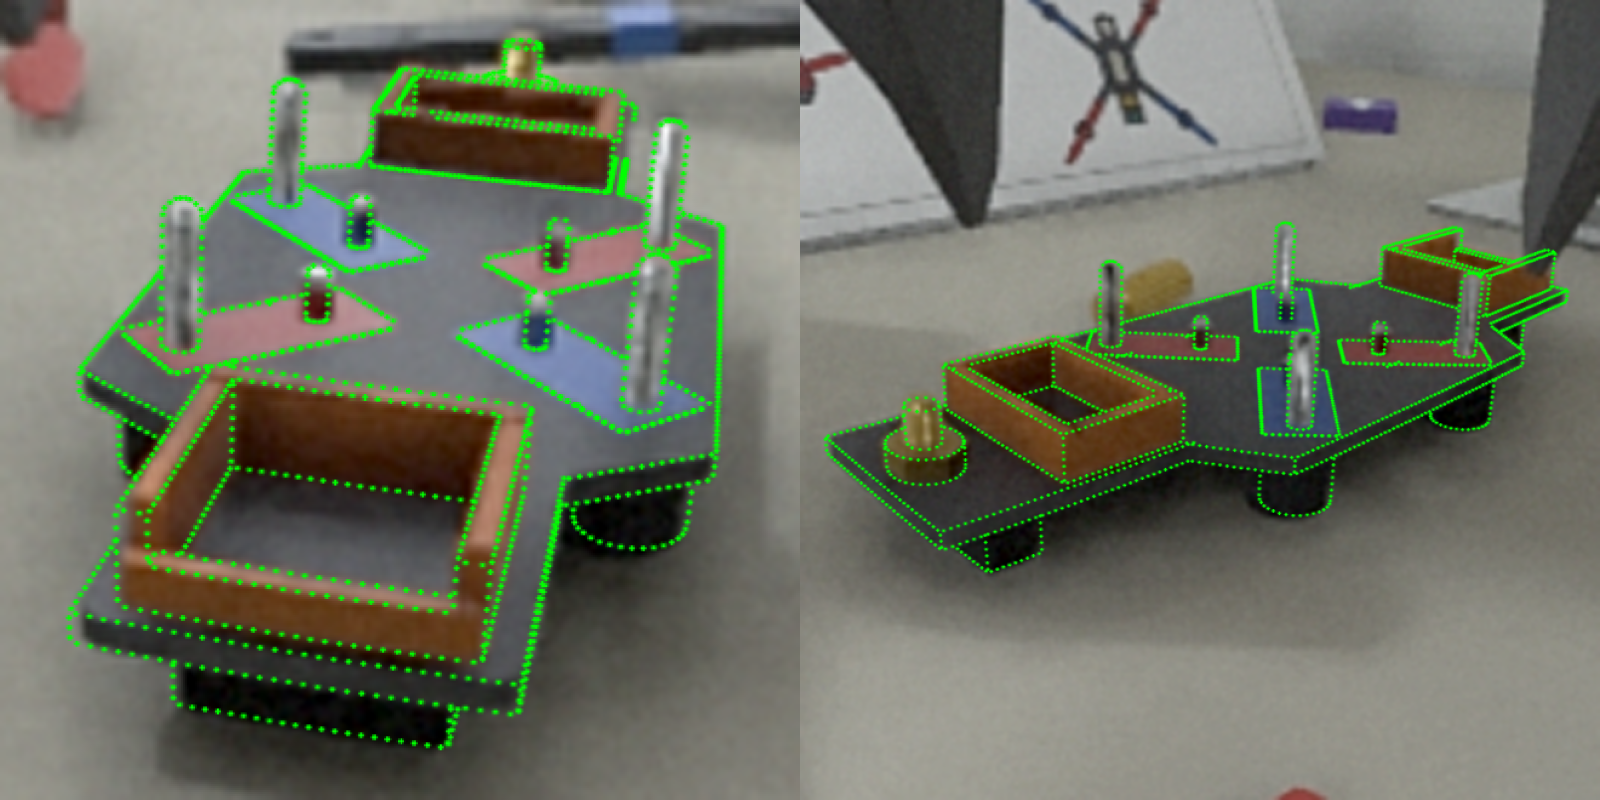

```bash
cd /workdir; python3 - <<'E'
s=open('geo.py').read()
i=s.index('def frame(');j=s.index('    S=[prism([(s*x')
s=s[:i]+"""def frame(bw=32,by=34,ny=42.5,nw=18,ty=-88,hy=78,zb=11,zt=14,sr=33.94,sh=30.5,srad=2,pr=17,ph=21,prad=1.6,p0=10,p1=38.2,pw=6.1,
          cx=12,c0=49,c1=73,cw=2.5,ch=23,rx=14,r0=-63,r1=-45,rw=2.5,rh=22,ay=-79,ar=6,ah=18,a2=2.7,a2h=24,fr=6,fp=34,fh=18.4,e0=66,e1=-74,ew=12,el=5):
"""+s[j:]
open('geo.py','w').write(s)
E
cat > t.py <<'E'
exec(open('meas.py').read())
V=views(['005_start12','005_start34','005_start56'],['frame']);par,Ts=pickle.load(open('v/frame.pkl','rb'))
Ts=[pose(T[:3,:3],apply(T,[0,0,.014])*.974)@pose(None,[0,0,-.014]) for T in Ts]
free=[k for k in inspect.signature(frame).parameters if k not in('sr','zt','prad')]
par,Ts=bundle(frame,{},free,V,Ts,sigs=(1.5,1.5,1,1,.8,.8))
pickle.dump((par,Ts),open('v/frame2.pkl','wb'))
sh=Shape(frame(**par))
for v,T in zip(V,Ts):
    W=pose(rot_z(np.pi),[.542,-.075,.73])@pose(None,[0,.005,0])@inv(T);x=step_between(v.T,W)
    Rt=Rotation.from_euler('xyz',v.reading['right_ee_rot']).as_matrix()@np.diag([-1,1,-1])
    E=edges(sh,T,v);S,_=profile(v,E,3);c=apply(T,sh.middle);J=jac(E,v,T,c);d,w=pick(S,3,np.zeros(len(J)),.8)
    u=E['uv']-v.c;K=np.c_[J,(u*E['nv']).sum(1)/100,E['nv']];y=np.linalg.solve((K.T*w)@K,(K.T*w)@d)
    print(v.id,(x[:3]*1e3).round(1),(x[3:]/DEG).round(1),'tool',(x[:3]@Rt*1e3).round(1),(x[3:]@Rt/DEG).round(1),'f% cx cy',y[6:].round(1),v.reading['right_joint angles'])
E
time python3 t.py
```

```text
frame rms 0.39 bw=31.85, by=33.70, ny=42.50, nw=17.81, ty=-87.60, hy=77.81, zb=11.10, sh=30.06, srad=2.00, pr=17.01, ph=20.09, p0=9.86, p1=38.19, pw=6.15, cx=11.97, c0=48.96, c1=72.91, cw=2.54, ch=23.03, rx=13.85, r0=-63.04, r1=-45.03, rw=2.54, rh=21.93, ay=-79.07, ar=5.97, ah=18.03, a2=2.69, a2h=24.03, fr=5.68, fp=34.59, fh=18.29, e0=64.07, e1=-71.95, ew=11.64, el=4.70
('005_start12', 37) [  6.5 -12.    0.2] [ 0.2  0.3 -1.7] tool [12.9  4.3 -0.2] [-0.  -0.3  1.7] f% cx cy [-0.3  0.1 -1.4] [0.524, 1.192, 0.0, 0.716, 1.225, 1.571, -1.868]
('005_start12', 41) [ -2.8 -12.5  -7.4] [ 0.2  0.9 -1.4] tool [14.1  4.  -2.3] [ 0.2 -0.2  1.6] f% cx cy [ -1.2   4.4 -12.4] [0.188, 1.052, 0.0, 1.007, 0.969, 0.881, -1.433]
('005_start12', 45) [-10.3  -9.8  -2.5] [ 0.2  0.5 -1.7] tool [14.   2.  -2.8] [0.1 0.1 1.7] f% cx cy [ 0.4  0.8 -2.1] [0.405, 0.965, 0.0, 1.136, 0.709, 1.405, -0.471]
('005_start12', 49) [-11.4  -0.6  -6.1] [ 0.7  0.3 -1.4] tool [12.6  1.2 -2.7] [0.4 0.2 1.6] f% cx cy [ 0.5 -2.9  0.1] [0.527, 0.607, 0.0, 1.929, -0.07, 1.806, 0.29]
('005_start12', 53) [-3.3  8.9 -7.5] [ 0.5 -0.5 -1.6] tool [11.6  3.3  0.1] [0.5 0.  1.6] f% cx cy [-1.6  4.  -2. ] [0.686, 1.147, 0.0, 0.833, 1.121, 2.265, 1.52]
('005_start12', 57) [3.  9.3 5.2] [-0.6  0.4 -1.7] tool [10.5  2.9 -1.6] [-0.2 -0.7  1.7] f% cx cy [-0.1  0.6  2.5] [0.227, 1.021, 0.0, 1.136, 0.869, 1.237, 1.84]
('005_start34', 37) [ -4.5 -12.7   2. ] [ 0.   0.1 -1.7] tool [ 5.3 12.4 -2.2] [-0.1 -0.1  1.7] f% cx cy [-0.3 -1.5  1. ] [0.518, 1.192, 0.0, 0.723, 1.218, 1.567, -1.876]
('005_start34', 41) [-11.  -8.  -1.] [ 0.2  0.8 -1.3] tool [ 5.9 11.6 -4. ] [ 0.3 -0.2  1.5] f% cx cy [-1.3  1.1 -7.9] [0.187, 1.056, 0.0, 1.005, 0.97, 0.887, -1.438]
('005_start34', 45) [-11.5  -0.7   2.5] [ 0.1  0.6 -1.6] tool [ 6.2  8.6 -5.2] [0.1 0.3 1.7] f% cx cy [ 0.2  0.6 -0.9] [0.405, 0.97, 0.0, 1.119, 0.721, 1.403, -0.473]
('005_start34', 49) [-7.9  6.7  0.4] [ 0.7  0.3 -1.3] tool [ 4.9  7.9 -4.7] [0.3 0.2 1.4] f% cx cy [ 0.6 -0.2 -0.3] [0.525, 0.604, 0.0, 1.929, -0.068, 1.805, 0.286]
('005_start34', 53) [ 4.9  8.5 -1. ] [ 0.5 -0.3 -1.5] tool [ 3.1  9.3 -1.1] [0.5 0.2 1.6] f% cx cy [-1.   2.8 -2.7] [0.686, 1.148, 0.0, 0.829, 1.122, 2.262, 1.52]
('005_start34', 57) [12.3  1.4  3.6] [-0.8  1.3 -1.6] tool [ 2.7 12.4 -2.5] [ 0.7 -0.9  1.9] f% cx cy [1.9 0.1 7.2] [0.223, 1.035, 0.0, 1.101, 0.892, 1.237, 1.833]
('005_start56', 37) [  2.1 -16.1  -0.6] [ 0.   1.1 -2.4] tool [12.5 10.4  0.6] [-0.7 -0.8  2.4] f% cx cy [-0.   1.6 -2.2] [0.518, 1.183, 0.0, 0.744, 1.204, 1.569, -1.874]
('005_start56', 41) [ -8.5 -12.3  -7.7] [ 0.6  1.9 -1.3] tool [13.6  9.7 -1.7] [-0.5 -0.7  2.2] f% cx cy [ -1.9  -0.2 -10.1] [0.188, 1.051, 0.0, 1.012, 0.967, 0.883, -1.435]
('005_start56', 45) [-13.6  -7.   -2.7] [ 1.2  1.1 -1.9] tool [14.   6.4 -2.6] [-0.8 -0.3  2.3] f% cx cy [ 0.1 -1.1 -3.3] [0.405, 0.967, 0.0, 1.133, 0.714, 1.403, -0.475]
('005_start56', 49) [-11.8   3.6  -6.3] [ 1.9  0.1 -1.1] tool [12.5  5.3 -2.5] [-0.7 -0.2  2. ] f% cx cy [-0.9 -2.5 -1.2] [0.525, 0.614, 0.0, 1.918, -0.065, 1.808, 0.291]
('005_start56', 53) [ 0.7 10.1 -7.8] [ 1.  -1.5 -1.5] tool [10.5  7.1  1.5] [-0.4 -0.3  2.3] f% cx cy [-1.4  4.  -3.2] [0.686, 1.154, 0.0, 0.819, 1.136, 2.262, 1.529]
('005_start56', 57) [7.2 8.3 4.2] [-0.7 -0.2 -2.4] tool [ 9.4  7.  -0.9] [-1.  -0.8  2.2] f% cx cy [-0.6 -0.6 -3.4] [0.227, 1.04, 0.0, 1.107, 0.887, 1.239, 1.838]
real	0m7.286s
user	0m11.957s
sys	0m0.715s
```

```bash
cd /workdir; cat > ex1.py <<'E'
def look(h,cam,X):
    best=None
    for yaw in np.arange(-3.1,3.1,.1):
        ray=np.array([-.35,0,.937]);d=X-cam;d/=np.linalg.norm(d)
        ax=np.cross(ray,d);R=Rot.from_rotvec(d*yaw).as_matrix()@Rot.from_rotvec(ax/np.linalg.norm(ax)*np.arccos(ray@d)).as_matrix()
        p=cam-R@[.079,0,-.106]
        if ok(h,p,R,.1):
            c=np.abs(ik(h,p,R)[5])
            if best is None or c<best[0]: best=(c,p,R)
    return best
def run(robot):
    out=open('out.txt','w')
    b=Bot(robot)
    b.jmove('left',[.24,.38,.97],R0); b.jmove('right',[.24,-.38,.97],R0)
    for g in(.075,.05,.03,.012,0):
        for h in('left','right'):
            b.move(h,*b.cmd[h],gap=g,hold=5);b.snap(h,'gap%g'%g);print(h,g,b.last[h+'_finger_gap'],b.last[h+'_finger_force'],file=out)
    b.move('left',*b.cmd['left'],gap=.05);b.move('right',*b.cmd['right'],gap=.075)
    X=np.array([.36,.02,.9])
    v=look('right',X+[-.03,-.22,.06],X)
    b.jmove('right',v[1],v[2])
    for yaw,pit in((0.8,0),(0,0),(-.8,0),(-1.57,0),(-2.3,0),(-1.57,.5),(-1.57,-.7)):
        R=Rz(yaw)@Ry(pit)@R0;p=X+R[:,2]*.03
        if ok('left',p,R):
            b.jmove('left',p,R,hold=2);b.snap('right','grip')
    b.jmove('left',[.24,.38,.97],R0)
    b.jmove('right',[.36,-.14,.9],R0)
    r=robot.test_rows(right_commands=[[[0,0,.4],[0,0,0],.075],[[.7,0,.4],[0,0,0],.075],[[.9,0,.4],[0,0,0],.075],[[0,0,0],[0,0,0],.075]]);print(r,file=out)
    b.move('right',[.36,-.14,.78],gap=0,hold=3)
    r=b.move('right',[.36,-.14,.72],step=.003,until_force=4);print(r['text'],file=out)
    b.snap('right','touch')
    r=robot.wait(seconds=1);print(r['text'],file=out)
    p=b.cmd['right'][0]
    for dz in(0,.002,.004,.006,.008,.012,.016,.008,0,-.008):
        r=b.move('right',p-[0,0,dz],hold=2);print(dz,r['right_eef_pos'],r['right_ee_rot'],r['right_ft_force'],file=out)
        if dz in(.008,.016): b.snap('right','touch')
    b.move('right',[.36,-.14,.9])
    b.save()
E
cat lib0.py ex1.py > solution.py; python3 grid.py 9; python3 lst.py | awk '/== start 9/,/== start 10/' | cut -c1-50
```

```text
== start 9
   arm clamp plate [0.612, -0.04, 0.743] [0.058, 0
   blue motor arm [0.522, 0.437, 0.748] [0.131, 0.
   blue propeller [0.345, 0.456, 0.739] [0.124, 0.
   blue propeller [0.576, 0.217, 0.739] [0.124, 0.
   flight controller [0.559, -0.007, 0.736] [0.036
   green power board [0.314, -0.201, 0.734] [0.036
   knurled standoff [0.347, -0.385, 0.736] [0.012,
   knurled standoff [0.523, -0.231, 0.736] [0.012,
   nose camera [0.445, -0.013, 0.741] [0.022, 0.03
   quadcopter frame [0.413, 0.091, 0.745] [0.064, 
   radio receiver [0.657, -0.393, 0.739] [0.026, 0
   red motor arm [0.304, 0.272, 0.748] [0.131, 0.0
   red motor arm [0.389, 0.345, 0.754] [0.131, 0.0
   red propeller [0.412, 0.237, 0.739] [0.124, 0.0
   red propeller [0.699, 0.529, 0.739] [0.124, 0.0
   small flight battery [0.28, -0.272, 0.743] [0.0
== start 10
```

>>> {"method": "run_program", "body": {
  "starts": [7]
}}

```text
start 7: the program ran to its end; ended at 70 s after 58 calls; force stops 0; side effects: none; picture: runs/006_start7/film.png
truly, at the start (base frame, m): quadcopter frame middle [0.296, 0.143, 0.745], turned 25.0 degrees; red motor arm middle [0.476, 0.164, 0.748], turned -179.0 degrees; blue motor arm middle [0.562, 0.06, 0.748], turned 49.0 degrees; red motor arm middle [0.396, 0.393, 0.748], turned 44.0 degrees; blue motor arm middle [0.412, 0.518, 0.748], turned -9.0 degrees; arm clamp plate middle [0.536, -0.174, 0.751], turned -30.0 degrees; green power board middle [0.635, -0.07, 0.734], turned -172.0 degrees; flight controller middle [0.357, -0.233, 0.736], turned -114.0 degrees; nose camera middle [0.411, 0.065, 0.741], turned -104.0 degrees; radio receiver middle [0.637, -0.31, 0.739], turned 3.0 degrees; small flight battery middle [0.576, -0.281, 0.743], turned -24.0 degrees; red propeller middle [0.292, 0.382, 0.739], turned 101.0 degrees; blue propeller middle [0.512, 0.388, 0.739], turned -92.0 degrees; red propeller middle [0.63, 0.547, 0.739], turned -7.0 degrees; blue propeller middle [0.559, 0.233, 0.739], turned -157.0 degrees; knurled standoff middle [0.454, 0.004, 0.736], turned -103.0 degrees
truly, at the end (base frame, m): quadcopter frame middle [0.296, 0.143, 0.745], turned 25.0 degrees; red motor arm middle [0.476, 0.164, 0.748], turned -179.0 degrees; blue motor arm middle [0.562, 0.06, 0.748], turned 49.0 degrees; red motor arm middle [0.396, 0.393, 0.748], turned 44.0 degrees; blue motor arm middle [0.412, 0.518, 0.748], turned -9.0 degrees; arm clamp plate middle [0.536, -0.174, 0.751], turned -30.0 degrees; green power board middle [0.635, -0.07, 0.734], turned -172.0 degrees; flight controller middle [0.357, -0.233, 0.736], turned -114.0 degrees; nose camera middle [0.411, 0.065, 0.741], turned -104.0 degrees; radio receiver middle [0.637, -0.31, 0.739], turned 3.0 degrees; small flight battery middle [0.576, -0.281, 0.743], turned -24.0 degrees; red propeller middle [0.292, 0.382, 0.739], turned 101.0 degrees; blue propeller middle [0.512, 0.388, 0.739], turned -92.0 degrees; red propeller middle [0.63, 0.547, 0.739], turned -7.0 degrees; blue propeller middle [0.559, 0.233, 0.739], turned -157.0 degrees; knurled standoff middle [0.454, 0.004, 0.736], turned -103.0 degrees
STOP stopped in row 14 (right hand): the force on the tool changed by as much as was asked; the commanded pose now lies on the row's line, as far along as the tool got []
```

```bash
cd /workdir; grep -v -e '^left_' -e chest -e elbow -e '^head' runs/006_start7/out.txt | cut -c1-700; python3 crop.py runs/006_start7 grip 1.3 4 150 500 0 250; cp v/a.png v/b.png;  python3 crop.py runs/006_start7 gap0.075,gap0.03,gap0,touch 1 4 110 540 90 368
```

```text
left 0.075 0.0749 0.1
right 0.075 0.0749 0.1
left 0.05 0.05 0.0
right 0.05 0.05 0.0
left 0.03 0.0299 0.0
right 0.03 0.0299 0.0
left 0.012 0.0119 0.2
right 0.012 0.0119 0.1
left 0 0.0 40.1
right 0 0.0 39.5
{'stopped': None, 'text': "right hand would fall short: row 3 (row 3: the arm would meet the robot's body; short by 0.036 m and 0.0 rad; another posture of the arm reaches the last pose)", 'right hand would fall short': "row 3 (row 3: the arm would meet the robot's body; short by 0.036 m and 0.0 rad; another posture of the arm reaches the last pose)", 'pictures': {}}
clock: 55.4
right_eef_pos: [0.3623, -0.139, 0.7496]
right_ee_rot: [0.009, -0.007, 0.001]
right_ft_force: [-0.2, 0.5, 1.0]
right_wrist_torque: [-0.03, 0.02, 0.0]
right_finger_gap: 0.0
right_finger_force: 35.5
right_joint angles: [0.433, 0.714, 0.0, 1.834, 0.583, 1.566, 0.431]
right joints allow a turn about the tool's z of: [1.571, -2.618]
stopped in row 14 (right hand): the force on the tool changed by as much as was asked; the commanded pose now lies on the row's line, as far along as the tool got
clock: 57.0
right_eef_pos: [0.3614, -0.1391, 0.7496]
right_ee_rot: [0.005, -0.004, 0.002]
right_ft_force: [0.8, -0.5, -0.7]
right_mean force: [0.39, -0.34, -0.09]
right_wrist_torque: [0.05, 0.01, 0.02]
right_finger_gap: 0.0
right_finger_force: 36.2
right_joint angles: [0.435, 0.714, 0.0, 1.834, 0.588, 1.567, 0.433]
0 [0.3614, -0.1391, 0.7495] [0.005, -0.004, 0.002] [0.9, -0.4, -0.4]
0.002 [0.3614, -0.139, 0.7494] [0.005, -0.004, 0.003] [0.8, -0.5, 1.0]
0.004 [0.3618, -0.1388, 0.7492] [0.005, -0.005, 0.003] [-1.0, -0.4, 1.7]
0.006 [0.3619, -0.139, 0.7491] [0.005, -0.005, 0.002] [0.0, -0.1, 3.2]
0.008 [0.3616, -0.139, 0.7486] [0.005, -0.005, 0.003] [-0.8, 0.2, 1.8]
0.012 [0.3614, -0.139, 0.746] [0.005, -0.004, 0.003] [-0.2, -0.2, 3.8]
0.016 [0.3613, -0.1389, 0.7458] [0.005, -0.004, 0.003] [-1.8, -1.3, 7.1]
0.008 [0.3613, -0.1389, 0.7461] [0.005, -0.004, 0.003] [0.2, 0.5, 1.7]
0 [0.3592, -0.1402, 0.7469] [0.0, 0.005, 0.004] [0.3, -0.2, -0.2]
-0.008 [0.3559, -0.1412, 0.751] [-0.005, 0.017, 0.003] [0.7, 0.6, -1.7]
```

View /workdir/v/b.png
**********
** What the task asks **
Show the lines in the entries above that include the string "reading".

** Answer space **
    Rt=Rotation.from_euler('xyz',v.reading['right_ee_rot']).as_matrix()@np.diag([-1,1,-1])
    print(v.id,(x[:3]*1e3).round(1),(x[3:]/DEG).round(1),'tool',(x[:3]@Rt*1e3).round(1),(x[3:]@Rt/DEG).round(1),'f% cx cy',y[6:].round(1),v.reading['right_joint angles'])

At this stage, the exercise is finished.